迎えに行ったら、とても不満そうな顔をして、大人しく椅子に座っていた。まだ小学四年生であったことと、初めての犯罪行為であったこと、それから身元引受人であるオレがいたことで厳重注意だけで済んだ。

 すっかり暗くなった空の下、夕飯の時間はとっくに過ぎているからマサキも腹が減っているだろう。まだ幼さの残る手を引いて帰りながら、二人で話をした・
 「なんで緑川さんは、オレを迎えに来たんだよ…」
 「お前は家族だろ。家族が家族を迎えに行かないなんて、有り得ないでしょ」
 「…オレ、悪いことしたんだよ。怒らねーのかよ」
 「マサキが自分で悪いことだって分かっているなら、オレが怒る必要ないよ」
 繋いでいる手が、ぎゅっと強く握られる。そして微かだけれど、震えているようにも感じた。
「なんで…なんでお前は、こんなオレに、そうやって何でもしてくれるんだよ…」

「マサキが嬉しかったらオレは一緒に喜ぶし、面白かったらオレも一緒に笑う。辛いことがあったら一緒に悩むし、悪いことしたら一緒に謝る。家族って言うのはそういうものなんだよ」

マサキは食玩が欲しくて盗んだわけじゃない。自分を見てほしい、受け止めてほしい目的でそんな行動に出たのだ。何でなんて理由は、そこには存在しない。本当の親が居たらそうするように、隣に寄り添って笑ったり泣いたりして、一緒に成長していくのだ。
そしてその事件を機に、徐々にマサキの試し行為は減っていき、少々口は悪くても、素直にいう事を聞いてくれるようになった。
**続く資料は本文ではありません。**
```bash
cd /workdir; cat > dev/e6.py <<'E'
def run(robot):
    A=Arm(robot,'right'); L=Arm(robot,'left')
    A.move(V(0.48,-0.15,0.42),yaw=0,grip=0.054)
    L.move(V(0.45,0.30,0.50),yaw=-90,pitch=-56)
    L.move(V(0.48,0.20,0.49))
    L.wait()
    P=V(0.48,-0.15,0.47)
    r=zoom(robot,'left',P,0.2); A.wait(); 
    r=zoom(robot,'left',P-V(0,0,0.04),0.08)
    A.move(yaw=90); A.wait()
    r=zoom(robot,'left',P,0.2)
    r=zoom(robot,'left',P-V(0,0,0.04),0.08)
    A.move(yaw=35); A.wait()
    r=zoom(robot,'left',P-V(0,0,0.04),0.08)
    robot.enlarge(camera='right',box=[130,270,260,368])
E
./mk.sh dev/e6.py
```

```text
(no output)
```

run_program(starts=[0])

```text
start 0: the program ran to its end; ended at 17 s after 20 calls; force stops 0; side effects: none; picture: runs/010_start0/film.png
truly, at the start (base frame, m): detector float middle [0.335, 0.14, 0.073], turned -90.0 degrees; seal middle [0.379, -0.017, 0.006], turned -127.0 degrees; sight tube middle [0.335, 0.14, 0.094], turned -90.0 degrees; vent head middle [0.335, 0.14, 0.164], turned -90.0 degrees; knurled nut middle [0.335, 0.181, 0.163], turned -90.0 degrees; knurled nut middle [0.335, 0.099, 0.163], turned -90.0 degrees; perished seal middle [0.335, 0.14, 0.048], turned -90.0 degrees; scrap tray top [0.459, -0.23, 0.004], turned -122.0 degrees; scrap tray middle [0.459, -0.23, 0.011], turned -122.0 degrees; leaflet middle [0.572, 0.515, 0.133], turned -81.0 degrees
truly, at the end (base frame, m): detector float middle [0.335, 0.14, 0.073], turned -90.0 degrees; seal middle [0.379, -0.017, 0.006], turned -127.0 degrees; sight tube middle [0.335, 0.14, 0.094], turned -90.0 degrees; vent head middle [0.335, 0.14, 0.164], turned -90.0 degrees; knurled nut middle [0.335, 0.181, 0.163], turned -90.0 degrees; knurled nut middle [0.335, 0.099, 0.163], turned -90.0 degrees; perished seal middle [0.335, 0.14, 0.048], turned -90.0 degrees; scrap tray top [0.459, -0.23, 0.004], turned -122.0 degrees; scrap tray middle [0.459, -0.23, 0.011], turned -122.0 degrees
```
それから、担当になってからマサキとよくサッカーをやった。施設に来たころのオレはサッカーなんて知らなかったが、流石に、円堂率いるオレたちの頃のイナズマジャパンが世界大会で優勝してからは、サッカーブームが続いていたため、マサキも何度かはやったことがあったらしい。
難関大学に通い、次期社長として経験を重ねるために週に一回は養父の仕事の手伝いをしにおひさま園にやってくるヒロトは、忙しいはずなのに、わざわざ帰りにオレの所へ寄って、マサキと三人でボールを蹴って遊ぶこともあった。
そしてマサキは次第にサッカーの面白さに気付いていったらしく、一人でもボールを蹴りに行くようになった。